I'm into Week 7 of my attempt to weed things out of the comic collection. I've just about made it to the letter "T", though, so maybe soon I'll be through. It has given me the chance to go back through and reread a lot of things I hadn't in a few years, which can be good or bad, depending.
On the "bad" side of the ledger, I was going through James Robinson's Starman, and I got to issue #38, where the new Mist decides to prove her villain bonafides by killing a team of second-tier former Justice Leaguers that made their own French super-team. It's supposed to demonstrate her cruelty, her ruthlessness, her cunning (although I don't exactly buy she could successfully impersonate a member of the team for several days without them all being dumbasses.) It's supposed to be this big step in her taking over her father's villainous legacy and establishing herself as a force.
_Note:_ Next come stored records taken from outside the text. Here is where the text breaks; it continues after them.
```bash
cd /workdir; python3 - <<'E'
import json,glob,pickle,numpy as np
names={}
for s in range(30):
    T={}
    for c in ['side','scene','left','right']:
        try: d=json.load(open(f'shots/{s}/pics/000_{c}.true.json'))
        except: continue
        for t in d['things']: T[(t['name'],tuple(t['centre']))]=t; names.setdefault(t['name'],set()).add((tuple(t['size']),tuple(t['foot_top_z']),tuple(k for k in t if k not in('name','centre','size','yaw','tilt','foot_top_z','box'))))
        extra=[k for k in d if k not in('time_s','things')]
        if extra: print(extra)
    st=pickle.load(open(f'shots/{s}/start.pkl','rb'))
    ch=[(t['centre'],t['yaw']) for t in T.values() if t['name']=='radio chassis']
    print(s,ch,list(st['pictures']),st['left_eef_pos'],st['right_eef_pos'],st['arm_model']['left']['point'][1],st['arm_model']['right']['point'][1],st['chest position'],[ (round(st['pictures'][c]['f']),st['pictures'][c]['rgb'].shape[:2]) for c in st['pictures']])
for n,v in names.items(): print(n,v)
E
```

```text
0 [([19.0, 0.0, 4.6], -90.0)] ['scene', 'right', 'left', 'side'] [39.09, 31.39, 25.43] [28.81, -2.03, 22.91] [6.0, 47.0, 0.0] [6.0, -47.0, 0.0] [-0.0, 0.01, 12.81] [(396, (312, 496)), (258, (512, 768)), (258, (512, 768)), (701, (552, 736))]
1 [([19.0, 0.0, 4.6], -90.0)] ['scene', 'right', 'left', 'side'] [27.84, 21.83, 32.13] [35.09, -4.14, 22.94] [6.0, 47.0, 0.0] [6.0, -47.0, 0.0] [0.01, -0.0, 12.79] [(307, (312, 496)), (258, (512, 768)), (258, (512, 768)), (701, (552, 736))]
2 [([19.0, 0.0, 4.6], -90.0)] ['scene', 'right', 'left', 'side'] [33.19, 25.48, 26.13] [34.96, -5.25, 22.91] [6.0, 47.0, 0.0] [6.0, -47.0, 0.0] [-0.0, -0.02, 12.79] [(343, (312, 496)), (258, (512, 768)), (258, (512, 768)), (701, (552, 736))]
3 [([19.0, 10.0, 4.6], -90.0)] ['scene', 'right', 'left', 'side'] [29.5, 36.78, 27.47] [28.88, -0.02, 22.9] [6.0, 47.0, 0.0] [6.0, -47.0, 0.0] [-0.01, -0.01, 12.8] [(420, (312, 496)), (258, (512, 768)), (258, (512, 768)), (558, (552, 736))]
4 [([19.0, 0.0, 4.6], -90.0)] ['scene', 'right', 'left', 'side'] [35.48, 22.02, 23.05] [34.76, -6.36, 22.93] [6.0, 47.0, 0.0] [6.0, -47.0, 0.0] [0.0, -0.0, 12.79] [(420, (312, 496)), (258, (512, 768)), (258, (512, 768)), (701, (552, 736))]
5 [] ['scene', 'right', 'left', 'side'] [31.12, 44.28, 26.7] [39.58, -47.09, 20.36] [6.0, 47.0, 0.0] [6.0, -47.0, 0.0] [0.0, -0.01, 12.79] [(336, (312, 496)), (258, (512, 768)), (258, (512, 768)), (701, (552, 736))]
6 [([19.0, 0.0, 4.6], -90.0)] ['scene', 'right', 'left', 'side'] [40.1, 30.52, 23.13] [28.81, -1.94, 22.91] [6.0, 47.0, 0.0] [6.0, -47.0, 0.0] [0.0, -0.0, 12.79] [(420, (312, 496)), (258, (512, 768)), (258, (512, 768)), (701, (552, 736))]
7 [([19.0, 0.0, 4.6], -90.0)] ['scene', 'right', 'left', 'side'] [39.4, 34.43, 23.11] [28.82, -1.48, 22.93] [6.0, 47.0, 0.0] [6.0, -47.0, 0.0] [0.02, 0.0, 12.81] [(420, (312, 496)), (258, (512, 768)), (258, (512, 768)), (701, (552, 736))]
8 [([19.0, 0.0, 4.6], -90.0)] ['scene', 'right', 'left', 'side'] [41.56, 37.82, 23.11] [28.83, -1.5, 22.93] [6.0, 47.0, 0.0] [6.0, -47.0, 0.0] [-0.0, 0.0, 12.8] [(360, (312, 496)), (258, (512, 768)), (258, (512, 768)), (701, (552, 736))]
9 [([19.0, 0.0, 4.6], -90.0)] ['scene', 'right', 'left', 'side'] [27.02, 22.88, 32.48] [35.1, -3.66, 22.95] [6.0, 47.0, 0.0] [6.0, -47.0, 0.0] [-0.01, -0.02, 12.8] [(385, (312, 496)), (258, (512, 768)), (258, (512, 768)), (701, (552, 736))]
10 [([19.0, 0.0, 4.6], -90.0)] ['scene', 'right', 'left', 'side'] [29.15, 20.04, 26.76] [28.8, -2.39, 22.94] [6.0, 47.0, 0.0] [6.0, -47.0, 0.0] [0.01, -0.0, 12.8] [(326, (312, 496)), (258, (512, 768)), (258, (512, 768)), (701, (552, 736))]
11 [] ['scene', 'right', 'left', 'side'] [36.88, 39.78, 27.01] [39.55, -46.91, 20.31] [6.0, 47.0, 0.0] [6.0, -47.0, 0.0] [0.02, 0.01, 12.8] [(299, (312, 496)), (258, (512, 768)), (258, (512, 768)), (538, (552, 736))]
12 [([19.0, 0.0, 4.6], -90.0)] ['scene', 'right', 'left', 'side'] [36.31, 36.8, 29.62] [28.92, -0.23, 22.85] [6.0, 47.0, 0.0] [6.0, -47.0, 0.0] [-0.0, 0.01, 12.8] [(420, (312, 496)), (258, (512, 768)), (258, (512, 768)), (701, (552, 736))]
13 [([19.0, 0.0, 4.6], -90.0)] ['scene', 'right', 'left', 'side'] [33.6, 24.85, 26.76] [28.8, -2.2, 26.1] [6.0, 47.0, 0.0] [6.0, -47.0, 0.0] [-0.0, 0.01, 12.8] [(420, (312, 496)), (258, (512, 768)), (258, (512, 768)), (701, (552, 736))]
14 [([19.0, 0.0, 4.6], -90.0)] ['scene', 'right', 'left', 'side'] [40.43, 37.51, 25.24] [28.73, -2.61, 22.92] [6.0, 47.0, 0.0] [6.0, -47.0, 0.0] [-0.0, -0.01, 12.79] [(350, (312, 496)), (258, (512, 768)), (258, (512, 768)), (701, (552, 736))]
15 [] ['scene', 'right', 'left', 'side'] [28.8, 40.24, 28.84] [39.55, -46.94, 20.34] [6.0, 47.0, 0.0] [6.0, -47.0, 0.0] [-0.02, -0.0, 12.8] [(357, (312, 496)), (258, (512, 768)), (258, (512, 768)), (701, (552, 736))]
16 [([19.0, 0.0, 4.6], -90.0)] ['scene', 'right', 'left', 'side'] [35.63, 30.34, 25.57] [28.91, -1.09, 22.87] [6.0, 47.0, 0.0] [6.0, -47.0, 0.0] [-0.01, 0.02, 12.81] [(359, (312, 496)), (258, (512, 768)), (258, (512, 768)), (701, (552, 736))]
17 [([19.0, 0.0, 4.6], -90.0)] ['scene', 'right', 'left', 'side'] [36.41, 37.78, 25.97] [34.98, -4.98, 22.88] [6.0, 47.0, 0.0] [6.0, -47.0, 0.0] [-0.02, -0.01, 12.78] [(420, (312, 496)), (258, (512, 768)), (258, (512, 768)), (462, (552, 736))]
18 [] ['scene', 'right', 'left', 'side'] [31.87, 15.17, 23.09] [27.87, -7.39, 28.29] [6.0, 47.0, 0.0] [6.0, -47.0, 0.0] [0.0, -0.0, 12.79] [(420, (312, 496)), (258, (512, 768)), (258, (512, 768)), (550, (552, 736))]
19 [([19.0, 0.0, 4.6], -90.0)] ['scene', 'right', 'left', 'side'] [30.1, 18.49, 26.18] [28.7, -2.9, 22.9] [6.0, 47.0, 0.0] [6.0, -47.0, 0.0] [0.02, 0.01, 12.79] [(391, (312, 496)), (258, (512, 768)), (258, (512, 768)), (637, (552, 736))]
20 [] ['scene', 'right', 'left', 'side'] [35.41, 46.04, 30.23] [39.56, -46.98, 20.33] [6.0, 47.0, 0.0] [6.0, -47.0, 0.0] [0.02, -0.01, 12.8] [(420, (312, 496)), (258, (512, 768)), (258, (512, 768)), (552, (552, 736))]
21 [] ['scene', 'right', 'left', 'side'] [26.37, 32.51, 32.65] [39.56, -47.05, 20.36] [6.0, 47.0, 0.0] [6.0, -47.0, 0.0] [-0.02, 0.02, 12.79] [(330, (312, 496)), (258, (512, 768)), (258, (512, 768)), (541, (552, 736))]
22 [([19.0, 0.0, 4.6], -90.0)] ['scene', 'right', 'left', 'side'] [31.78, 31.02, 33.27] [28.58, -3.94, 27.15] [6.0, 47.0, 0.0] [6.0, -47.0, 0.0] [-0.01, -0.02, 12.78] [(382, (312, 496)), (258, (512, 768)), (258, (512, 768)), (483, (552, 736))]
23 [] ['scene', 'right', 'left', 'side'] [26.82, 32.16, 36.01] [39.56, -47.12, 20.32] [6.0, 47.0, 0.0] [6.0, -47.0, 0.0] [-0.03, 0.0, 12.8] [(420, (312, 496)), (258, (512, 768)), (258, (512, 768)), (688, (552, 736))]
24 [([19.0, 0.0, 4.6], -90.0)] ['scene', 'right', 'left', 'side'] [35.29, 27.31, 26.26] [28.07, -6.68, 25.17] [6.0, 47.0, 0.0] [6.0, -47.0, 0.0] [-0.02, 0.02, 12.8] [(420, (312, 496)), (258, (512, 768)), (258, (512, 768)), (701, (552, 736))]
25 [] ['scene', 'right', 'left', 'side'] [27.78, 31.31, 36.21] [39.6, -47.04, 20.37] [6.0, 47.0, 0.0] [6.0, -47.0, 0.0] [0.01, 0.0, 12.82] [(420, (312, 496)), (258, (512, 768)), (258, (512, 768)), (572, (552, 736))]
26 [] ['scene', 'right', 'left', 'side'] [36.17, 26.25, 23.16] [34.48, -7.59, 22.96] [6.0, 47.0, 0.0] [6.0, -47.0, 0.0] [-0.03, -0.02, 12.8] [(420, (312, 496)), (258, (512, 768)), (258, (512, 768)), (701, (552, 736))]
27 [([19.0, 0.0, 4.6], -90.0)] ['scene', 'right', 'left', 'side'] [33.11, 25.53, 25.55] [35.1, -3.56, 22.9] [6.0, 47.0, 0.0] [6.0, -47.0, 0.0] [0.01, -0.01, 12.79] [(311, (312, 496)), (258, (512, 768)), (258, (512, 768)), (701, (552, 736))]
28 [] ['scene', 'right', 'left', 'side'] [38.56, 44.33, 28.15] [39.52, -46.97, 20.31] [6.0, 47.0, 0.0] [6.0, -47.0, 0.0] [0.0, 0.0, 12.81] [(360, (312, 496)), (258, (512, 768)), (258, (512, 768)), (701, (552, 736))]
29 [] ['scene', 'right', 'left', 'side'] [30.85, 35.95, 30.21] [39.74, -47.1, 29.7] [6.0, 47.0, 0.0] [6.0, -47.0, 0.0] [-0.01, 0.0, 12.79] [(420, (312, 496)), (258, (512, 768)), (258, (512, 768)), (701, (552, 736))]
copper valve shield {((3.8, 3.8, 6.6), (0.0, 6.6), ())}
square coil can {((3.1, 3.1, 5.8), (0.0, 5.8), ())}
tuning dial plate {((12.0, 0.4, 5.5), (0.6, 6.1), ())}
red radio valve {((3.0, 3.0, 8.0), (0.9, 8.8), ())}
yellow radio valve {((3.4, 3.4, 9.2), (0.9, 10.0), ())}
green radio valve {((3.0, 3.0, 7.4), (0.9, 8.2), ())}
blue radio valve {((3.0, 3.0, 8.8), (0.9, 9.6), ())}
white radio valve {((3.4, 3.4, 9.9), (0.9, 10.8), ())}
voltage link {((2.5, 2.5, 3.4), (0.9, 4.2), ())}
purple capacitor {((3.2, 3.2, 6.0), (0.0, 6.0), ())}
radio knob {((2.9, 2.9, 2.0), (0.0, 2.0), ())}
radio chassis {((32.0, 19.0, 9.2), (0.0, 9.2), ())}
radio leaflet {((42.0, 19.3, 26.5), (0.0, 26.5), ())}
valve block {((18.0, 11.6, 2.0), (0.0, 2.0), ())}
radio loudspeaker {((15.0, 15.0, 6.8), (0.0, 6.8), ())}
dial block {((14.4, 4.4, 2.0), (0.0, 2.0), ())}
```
Except by the time Robinson gets to the Grand Guignol storyarc, when she finally returns to Opal City to confront Jack, she willingly becomes a lackey. Not to the Shade's foe Culp, but to her father. Just falls right in line with whatever daddy wants. Even when he says he's got a nuke and he's gonna destroy the whole city, including her, and the kid she produced by raping Jack Knight, she won't stand up to him. She lets him sweet talk her into handing over the gun, and she dies.
While probably a decent example of how abused children can continually fool themselves into believing their abusive parents actually do care about, it kind of undercuts the whole thing about her being any sort of a "master criminal". That, plus Jack pointing out she's the only one who ever refers to herself that way.
OK, so she's a pretender, a wannabe. What's that make the heroes who got completely bamboozled by her? If Robinson's going to build her rep on their corpses, only to turn around and show she was fooling herself all along, what was the point of killing the heroes in the first place? It possibly builds her up as a threat to Jack in the future, her trying to improve as a villain while he's finding his footing as a hero, but there's not much of a payoff to that. Jack has a longer battle with Culp, and then the real threat turns out to be Original Recipe Mist.
Just seems like a waste of time. There are plenty of other crimes she can commit to convince herself she's a real super-villain, that don't involve murder.